How should retailers respond to the metaverse? It sounds like a question from science fiction and, indeed, the very concept has its roots in books such as Neal Stephenson’s Snow Crash and proto-VR tales such as Philip K Dick’s: A Maze of Death. And yet, the metaverse is here, with companies investing in virtual reality hardware, supporting infrastructure including cloud capacity and CPUs and, of course, developing actual online and connected communities.

Edon Byrnes, partner in corporate M&A at law firm Ogier Leman, said existing trends gave some indication of how the retail sector was responding.

“There are a number of retailers who are moving away from bricks and mortar toward online, so some are setting up essentially virtual shops within the metaverse,” he said.

Unsurprisingly, the first movers in the metaverse have so far tended to be either niche players or larger entities with an appetite for experimentation. For the moment, then, corner stores that got click-and-collect working during the pandemic can remain untroubled.

“At the minute it’s the bigger brands such as Adidas, and fashion brands in particular,” said Byrnes.

Indeed, famed US retailer Gap closed its entire bricks and mortar operation in Ireland and Britain in 2021, shuttering all 19 stores as a result of the pandemic and moving online. This year it entered the metaverse.

But will the 3D, immersive world of the metaverse prove a draw to others? Some retailers are already dipping a toe in the water. French fashion brand Lacoste has opened a metaverse shop in conjunction with virtual reality solutions developer Emperia.

Digital marketing agency Razorfish recently published a report saying virtual reality was natural to Gen Z, and that this created real opportunities for retail.

It also raises a raft of legal and compliance questions.

“Data protection issues arise with online purchases already. With the metaverse, particularly where it may be younger users, extra regulation and safeguards are required in relation to how they give consent,” said Byrnes.

In addition, the metaverse as it stands is not a single platform like Facebook or Twitter. Instead, it is – or promises to be – a virtual reality internet and, like the internet we know today, it will be decentralised.

“There is no unitary metaverse. There are any number of platforms, though of course in the end there may only be one winner. But for the moment choosing which one is an issue,” said Byrnes.

This raises potential jurisdictional questions, he said.

“Data breaches, too, are a challenge, and there is a jurisdictional issue around them. When this develops further into transactions/contracts for sale, you also have the question of which jurisdiction applies.

“That is very much the case with decentralised platforms,” he said.

Protecting intellectual property in the face of digital counterfeiting will also be of concern to established brands.

“There will also be issues around intellectual property; that is certain,” said Byrnes.

In fact, there already are: in January, it was reported that French luxury brand Hermès was suing an artist for making knock-off Birkin handbags in the metaverse.

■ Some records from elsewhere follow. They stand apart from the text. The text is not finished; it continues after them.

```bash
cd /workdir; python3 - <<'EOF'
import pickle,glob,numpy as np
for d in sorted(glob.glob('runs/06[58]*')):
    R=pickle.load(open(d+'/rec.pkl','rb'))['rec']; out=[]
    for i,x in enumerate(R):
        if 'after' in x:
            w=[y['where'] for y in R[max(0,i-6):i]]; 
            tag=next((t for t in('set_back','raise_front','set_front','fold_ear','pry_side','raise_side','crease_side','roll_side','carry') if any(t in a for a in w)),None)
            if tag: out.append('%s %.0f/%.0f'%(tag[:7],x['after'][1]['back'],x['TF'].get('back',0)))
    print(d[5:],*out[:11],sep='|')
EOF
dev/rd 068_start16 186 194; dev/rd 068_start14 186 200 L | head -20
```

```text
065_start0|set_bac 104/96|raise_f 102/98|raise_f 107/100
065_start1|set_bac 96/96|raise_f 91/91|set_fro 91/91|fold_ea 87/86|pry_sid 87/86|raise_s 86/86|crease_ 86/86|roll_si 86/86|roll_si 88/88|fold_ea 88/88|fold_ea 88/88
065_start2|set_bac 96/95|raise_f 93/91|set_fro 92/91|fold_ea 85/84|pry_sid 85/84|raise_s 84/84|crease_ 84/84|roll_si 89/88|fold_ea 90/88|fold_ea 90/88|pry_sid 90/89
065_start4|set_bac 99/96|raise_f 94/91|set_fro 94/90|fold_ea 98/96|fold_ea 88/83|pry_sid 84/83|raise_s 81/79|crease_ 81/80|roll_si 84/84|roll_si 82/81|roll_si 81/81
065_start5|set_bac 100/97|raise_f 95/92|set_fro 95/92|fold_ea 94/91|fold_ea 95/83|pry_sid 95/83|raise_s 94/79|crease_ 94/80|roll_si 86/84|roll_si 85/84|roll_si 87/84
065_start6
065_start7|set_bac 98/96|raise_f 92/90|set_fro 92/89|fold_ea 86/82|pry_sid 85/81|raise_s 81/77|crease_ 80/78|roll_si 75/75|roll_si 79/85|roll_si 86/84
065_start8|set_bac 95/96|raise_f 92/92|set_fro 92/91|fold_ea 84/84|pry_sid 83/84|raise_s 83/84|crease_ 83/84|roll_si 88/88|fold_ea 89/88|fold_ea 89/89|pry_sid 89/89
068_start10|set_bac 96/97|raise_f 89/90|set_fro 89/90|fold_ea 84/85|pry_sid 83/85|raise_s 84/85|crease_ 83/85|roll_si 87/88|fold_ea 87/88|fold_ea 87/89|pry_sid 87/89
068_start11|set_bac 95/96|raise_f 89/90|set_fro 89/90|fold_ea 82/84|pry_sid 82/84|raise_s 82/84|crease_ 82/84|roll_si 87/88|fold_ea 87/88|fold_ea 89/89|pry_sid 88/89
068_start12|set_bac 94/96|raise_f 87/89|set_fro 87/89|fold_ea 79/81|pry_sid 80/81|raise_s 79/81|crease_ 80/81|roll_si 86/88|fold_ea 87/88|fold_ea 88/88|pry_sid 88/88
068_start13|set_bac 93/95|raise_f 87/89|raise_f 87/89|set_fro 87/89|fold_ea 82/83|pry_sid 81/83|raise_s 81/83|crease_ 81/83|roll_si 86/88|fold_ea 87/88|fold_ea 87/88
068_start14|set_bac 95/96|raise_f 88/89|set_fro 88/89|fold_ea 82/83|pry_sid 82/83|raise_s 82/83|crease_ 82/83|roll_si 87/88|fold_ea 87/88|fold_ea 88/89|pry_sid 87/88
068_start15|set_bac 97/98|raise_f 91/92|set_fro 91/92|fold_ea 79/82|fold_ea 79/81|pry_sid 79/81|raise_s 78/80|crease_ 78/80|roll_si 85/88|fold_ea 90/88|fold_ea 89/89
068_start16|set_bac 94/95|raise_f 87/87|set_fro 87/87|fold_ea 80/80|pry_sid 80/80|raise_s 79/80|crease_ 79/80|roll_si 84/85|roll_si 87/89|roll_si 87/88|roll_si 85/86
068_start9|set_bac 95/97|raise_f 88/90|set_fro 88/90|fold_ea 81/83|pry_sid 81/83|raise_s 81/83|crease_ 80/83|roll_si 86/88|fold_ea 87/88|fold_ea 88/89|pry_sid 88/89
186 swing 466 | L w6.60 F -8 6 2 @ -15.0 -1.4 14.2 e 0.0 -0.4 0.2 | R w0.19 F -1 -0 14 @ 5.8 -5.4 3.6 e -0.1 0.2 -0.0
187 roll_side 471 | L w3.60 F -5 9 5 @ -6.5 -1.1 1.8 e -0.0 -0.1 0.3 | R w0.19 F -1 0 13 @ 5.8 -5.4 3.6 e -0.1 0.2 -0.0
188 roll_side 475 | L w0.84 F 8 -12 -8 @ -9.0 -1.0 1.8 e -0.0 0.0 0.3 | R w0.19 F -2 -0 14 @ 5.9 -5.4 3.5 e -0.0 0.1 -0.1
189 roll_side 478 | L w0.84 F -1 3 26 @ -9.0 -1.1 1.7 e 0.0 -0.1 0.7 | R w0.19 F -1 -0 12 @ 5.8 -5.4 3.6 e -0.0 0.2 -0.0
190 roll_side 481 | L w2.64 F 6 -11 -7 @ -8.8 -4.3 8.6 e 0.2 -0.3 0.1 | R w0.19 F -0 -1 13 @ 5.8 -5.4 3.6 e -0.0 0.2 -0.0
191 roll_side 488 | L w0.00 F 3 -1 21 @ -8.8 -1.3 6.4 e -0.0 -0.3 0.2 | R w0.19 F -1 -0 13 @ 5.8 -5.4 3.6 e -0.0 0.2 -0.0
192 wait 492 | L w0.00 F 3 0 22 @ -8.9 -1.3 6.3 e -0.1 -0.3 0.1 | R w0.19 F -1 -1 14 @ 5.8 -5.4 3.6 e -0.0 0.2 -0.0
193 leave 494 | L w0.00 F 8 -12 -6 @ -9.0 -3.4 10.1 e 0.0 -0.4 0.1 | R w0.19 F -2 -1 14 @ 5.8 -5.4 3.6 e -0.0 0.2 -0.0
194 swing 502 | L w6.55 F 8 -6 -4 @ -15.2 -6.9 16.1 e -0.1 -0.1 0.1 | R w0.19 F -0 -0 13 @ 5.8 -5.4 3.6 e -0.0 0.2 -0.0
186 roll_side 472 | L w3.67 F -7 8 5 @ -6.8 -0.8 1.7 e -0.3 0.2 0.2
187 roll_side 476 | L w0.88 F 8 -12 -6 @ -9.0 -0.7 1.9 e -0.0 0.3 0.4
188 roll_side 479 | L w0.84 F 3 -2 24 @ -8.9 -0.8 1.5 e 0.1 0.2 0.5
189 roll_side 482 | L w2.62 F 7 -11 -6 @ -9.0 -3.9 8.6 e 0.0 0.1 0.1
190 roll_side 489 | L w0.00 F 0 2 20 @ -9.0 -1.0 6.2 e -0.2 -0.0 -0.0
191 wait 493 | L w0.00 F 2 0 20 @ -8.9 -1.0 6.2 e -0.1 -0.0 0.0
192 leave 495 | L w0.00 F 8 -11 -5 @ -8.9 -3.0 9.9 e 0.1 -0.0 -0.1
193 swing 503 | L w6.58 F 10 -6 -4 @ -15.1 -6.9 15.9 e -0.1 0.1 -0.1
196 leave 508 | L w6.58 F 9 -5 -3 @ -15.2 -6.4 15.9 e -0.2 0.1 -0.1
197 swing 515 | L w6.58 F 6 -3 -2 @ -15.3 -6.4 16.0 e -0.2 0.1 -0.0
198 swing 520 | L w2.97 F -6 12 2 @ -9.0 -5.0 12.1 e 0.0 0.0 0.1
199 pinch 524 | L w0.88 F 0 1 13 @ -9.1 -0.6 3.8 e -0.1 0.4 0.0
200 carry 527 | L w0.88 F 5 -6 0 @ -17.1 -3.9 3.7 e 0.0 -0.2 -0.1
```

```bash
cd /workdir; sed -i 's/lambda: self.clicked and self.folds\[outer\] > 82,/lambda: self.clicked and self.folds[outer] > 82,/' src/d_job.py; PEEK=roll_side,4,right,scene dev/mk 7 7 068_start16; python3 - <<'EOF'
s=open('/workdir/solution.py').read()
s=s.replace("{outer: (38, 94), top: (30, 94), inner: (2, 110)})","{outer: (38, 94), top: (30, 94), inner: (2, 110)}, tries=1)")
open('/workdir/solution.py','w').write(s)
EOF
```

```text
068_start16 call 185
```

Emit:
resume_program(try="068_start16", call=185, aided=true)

Ultimately, what all this underscores is that however bizarre it may seem to those of us who have no interest in virtual reality, the metaverse is already a place where people interact and, more to the point, transact – and not always in ways that brands appreciate.

Indeed, metaverse real-estate sales topped US$501 million (€483.8 million) in 2021, and in February analysts predicted that by the end of 2022 that figure could double. And the half a billion, reported by MetaMetric Solutions, concerned only the four biggest metaverse platforms.

“At the moment it may seem like a curiosity, but it has come up, with more than one client asking about it,” said Byrnes.